Докуда хватало глаз, расстилались перед ними бескрайне озимые и яровые поля, усадебные и сельские, клевера, поднятые пары. Как всегда за последнее время, многоцветная земля эта казалась общей, без межей и изгородей. Стеклянная, почти голубая, рожь выкинула темный колос, приметный издали, но еще не цвела. Высохшие березки виднелись там и сям во ржах за Гремцом, к Крутову, в знакомых местах, — приметы ребячьего колдовства в троицу. Овсы и льны, ячмень и гречиха поднимались сплошными изумрудно-яркими зарослями, лиловели густой луговиной клевера… А что там, в барском поле, загон какой-то в плешинах, с редкими всходами?.. Родимые мои, да это же хваленый турнепс, посеянный на паях мужиками и пленными, подсобляли ребята… Вот прогнали Василия Апостола из старших в усадьбе, и нет уговора, как делить турнепс. Пропал, сгинул уговор, хоть воруй диковинную репу, чтобы попробовать. Придется.
Высоко, жарко горело раннее июньское солнце. Мурава на проселке была уже сухая и теплая, но картофельная ботва на распаханном барском пустыре, мимо которого они проходили, еще светилась от росы. Каждая капля в свернутом, отросшем листе, как в ковшичке, полном неподвижной, почерпнутой воды. Роса крупная, прозрачная, сквозь нее различались все синевато-зеленые морщины, ямки на листьях, в то же время капли сливались в сплошной блеск серебра.
— Пора окучивать картошку, — сказал Яшкин отец, на ходу любуясь густой темной зеленью и светом росы. — Придется сохой, плугом нельзя… Кажись, одна на все село, у Быкова, соха. Проканителимся.

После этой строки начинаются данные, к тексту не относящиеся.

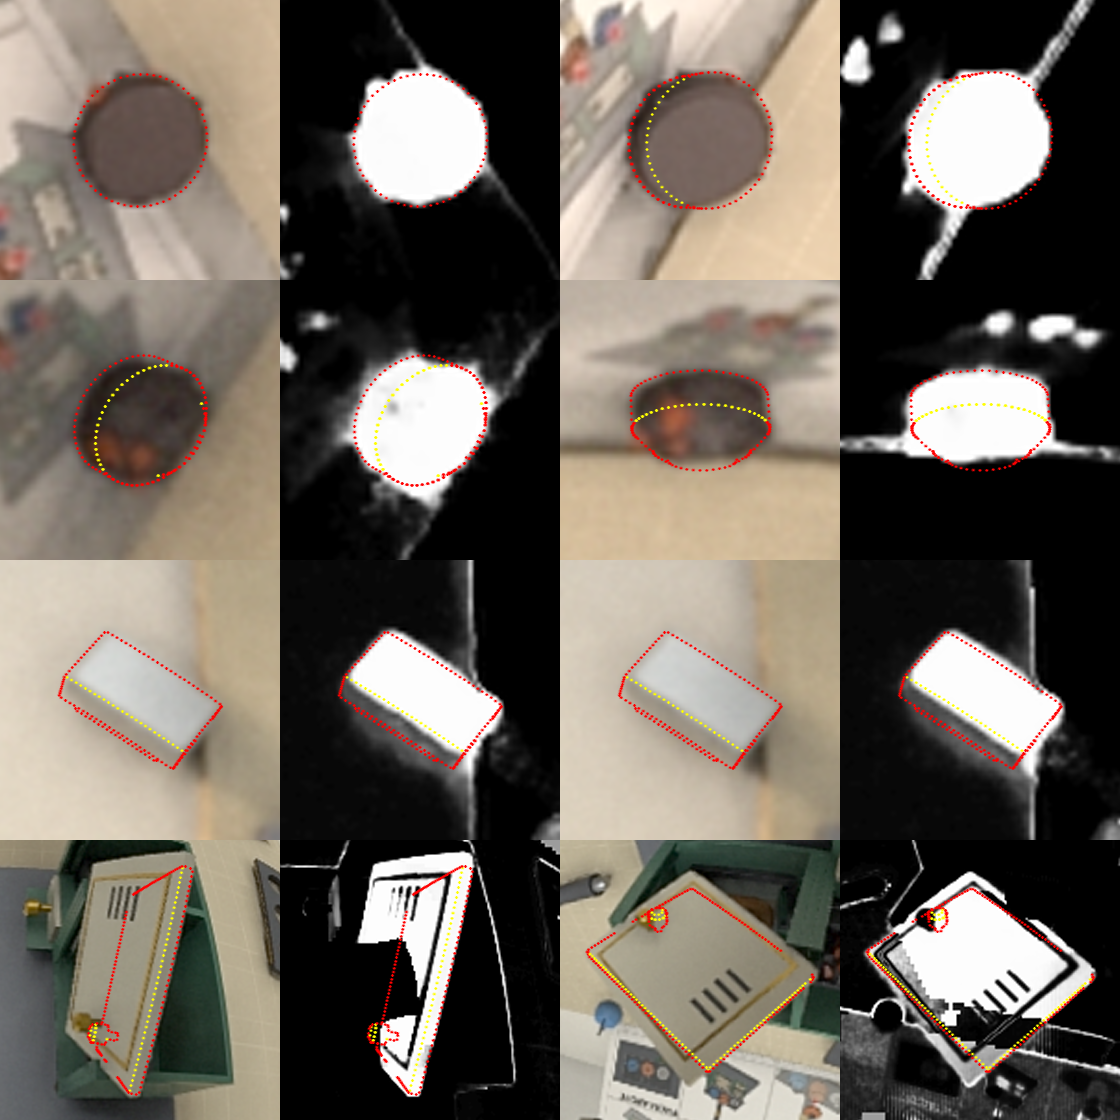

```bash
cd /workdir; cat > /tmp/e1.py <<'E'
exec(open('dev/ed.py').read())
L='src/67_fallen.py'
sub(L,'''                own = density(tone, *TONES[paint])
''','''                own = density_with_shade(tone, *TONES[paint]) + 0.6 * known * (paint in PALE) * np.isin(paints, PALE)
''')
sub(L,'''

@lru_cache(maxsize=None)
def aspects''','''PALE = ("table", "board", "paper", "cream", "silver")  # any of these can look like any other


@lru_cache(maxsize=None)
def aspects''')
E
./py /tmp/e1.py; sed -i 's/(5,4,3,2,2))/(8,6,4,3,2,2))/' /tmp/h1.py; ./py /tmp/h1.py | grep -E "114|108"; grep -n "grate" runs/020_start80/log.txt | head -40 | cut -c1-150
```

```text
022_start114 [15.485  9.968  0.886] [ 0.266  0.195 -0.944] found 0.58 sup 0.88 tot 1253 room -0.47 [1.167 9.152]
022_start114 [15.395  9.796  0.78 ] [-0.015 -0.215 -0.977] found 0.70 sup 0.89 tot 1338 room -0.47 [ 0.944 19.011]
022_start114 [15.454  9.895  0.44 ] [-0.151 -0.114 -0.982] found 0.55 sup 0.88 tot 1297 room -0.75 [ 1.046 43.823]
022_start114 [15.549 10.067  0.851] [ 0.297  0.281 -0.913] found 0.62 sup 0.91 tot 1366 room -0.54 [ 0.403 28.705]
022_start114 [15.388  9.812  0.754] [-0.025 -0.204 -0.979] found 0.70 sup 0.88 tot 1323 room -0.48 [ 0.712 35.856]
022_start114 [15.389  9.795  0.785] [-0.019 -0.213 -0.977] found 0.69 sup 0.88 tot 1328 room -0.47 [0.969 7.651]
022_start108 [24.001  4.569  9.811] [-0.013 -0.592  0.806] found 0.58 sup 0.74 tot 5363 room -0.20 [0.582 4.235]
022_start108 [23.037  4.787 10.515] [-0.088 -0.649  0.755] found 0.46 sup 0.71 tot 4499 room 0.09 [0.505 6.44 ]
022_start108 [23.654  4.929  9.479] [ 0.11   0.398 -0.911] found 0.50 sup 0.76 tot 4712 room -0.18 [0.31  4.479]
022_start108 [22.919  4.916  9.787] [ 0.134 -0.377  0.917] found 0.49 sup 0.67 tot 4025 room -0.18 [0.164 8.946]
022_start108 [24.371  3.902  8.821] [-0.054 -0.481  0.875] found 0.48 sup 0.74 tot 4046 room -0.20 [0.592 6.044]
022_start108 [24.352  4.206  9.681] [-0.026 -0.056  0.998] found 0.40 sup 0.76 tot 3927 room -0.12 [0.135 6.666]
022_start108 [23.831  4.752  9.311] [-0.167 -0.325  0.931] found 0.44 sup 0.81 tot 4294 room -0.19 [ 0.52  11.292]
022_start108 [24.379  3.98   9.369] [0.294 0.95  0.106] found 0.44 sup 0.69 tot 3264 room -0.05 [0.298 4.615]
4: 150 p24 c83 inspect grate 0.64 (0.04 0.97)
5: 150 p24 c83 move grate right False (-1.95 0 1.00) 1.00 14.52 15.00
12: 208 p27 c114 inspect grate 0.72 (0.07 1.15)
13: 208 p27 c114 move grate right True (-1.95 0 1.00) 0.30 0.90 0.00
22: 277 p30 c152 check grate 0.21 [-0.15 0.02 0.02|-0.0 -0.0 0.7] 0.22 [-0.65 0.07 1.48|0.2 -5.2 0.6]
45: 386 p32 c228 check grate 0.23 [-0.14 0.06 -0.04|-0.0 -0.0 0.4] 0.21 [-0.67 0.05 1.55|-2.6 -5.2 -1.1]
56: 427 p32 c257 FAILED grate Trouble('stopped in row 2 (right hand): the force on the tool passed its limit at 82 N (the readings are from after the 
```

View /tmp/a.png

— Есть у дяденьки Никиты Аладьина новая и у тетки Апраксеи, — припомнил Шурка.
Дядя Родя остановился.
— Что такое?
На самой середке пустыря, в картофельной ботве, в серебре, торчал порядочный кол, и что-то красное, живое трепыхалось на волжском свежем ветерке.
Яшка и Шурка толкнули друг дружку локтями и фыркнули.
— Ослеп, тятька, неужели не видишь? — вскричал Яшка. — Это же красный флаг означает, чье поле!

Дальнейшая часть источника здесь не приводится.